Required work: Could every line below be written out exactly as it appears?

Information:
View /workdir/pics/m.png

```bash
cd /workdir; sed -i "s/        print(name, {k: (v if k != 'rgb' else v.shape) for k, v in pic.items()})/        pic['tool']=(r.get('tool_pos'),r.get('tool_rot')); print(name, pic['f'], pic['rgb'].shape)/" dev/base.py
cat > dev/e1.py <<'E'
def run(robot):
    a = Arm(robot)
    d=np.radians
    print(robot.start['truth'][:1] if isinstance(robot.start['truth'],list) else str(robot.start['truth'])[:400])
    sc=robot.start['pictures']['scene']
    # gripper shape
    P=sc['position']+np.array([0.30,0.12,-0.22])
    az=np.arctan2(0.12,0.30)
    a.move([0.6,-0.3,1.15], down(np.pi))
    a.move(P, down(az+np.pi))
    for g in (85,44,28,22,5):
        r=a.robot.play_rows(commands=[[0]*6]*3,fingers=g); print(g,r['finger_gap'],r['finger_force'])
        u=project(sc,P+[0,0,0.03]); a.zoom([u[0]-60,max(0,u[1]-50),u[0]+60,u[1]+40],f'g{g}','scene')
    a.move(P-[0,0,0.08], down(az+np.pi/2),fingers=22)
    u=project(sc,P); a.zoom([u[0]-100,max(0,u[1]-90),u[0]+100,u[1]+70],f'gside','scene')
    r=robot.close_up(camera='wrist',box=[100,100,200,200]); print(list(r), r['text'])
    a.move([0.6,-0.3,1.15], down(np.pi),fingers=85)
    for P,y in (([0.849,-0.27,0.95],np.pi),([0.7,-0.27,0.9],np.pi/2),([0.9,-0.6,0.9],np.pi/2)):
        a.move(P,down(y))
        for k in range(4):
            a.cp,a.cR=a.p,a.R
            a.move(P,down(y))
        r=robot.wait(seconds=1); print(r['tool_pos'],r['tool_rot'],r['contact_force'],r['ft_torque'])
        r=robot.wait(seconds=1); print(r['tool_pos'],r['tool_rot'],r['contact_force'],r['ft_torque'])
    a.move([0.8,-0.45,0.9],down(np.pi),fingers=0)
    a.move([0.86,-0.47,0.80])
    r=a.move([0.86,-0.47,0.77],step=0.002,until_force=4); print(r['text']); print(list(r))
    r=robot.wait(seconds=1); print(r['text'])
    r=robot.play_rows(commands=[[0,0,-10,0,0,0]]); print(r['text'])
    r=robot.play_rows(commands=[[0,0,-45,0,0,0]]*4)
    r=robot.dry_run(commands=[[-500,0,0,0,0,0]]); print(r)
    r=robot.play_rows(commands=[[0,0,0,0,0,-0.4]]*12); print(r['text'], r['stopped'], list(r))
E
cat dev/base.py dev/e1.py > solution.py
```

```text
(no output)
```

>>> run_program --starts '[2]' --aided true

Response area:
View /workdir/pics/m.png

```bash
cd /workdir; sed -i "s/        print(name, {k: (v if k != 'rgb' else v.shape) for k, v in pic.items()})/        pic['tool']=(r.get('tool_pos'),r.get('tool_rot')); print(name, pic['f'], pic['rgb'].shape)/" dev/base.py
cat > dev/e1.py <<'E'
def run(robot):
    a = Arm(robot)
    d=np.radians
    print(robot.start['truth'][:1] if isinstance(robot.start['truth'],list) else str(robot.start['truth'])[:400])
    sc=robot.start['pictures']['scene']
    # gripper shape
    P=sc['position']+np.array([0.30,0.12,-0.22])
    az=np.arctan2(0.12,0.30)
    a.move([0.6,-0.3,1.15], down(np.pi))
    a.move(P, down(az+np.pi))
    for g in (85,44,28,22,5):
        r=a.robot.play_rows(commands=[[0]*6]*3,fingers=g); print(g,r['finger_gap'],r['finger_force'])
        u=project(sc,P+[0,0,0.03]); a.zoom([u[0]-60,max(0,u[1]-50),u[0]+60,u[1]+40],f'g{g}','scene')
    a.move(P-[0,0,0.08], down(az+np.pi/2),fingers=22)
    u=project(sc,P); a.zoom([u[0]-100,max(0,u[1]-90),u[0]+100,u[1]+70],f'gside','scene')
    r=robot.close_up(camera='wrist',box=[100,100,200,200]); print(list(r), r['text'])
    a.move([0.6,-0.3,1.15], down(np.pi),fingers=85)
    for P,y in (([0.849,-0.27,0.95],np.pi),([0.7,-0.27,0.9],np.pi/2),([0.9,-0.6,0.9],np.pi/2)):
        a.move(P,down(y))
        for k in range(4):
            a.cp,a.cR=a.p,a.R
            a.move(P,down(y))
        r=robot.wait(seconds=1); print(r['tool_pos'],r['tool_rot'],r['contact_force'],r['ft_torque'])
        r=robot.wait(seconds=1); print(r['tool_pos'],r['tool_rot'],r['contact_force'],r['ft_torque'])
    a.move([0.8,-0.45,0.9],down(np.pi),fingers=0)
    a.move([0.86,-0.47,0.80])
    r=a.move([0.86,-0.47,0.77],step=0.002,until_force=4); print(r['text']); print(list(r))
    r=robot.wait(seconds=1); print(r['text'])
    r=robot.play_rows(commands=[[0,0,-10,0,0,0]]); print(r['text'])
    r=robot.play_rows(commands=[[0,0,-45,0,0,0]]*4)
    r=robot.dry_run(commands=[[-500,0,0,0,0,0]]); print(r)
    r=robot.play_rows(commands=[[0,0,0,0,0,-0.4]]*12); print(r['text'], r['stopped'], list(r))
E
cat dev/base.py dev/e1.py > solution.py
```

```text
(no output)
```

>>> run_program --starts '[2]' --aided true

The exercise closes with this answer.